Better Late than Never…SEC Proposes Rules for Equity-Based Crowdfunding

Crowdfunding and the JOBS Act

"Crowdfunding" is a term commonly used to describe a method of raising money through the Internet. While crowdfunding can be used to raise funds for many things, it has long been impermissible in the United States for businesses to offer and sell securities via crowdfunding. However, that began to change when Congress created an exemption to permit securities-based crowdfunding by passing the Jumpstart Our Businesses Act ("JOBS Act"), which was signed into law in April, 2012.

Title III of the JOBS Act established the foundation for a regulatory structure that would permit startup and small business entities to use crowdfunding, but required that the Securities and Exchange Commission ("SEC") first draft rules implementing the exemption.

SEC's Proposed Rules

It was a long time coming, but on October 23, 2013, eighteen months after the JOBS Act was signed into law, the SEC finally proposed new rules for equity-based crowdfunding.
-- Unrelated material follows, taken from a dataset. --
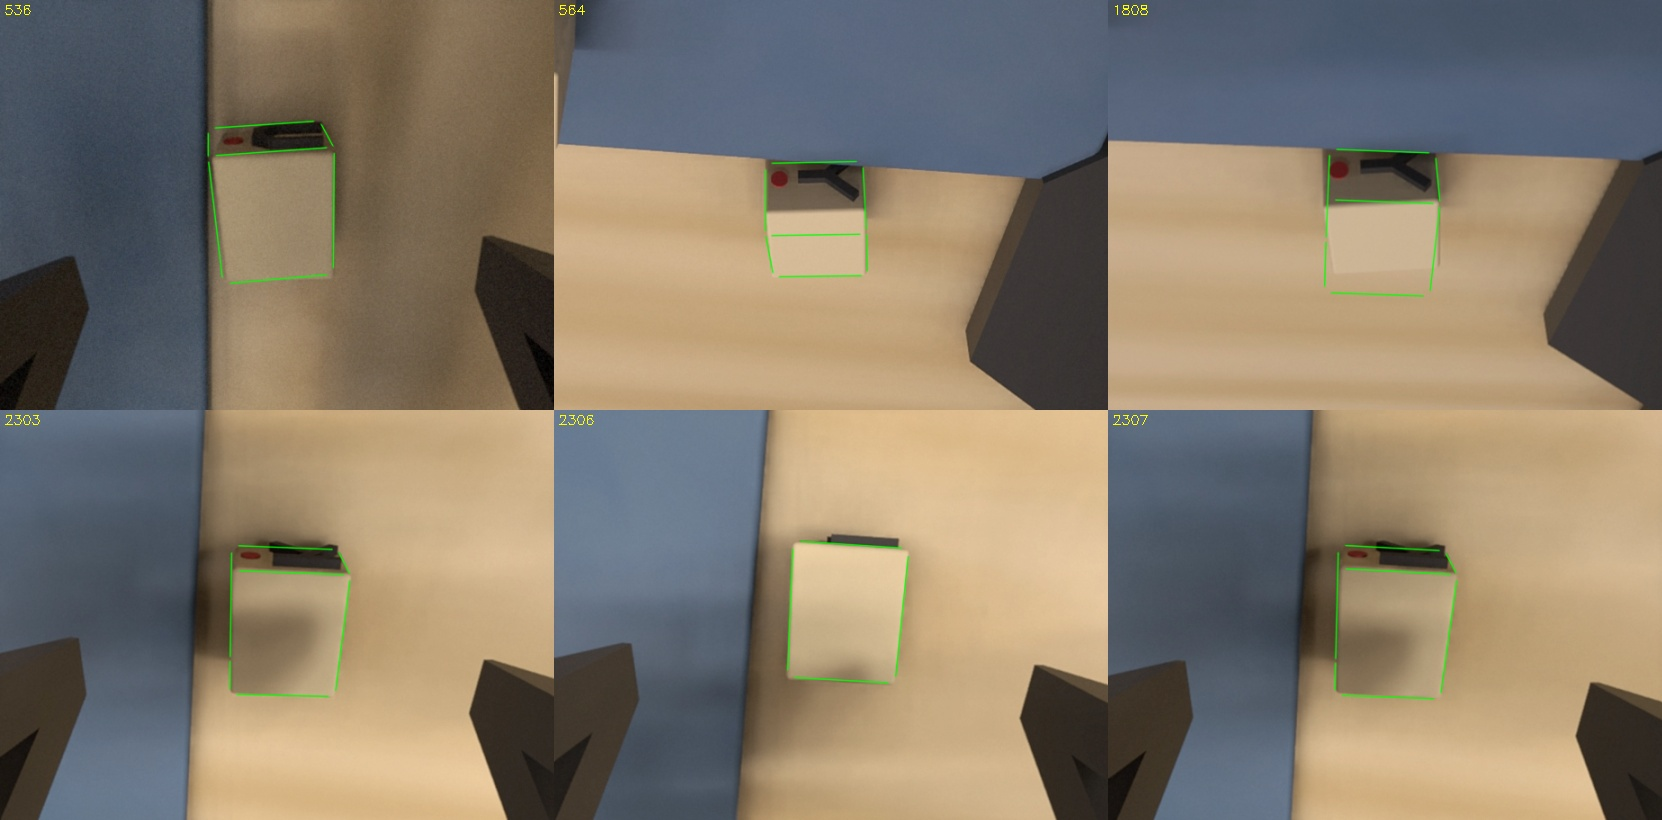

The proposed rules are intended to facilitate the use of crowdfunding by businesses while simultaneously providing protection for potential crowdfunding investors. Under the proposed rules:

  • Offering Company - A business would be permitted to raise up to $1 million through crowdfunding in any 12 month period.
  • Investor Limits
    • An investor with annual income and net worth in each case less than $100,000 would be permitted to invest, via crowdfunding, up to the greater of (i) $2,000, or (ii) 5% of the investor's annual income or net worth.
    • An investor with either annual income or net worth equal to or greater than $100,000 would be permitted to invest, via crowdfunding, up to the greater of (i) 10% of the investor's annual income, or (ii) 10% of the investor's net worth. However, such investor would not be permitted in any event to purchase more than $100,000 of securities through crowdfunding in any 12 month period.
  • Disqualified Companies - Certain companies would not be eligible to take advantage of the crowdfunding exemption, including non-US companies, companies that already report to the SEC, and companies that are disqualified under the proposed disqualification rules.
  • Offering Document - Companies engaging in crowdfunding offerings would be required to file certain information with the SEC and provide such information to investors and a registered intermediary facilitating the crowdfunding offering. Required disclosures in this offering document include (1) information about officers and directors and certain owners of the company, (2) a description of the company's business and the intended use of proceeds from the offering, (3) the price to the public of the securities being offered, the target offering amount, the deadline to reach the target offering amount and whether the company will accept investments in excess of the target offering amount, and (4) financial statements of the company that, depending on the amount offered and sold during a 12-month period, would have to be accompanied by a copy of the company’s tax returns or reviewed by an independent public accountant or auditor.
  • Crowdfunding must take place exclusively online through an SEC-registered intermediary, either a broker-dealer or a funding portal.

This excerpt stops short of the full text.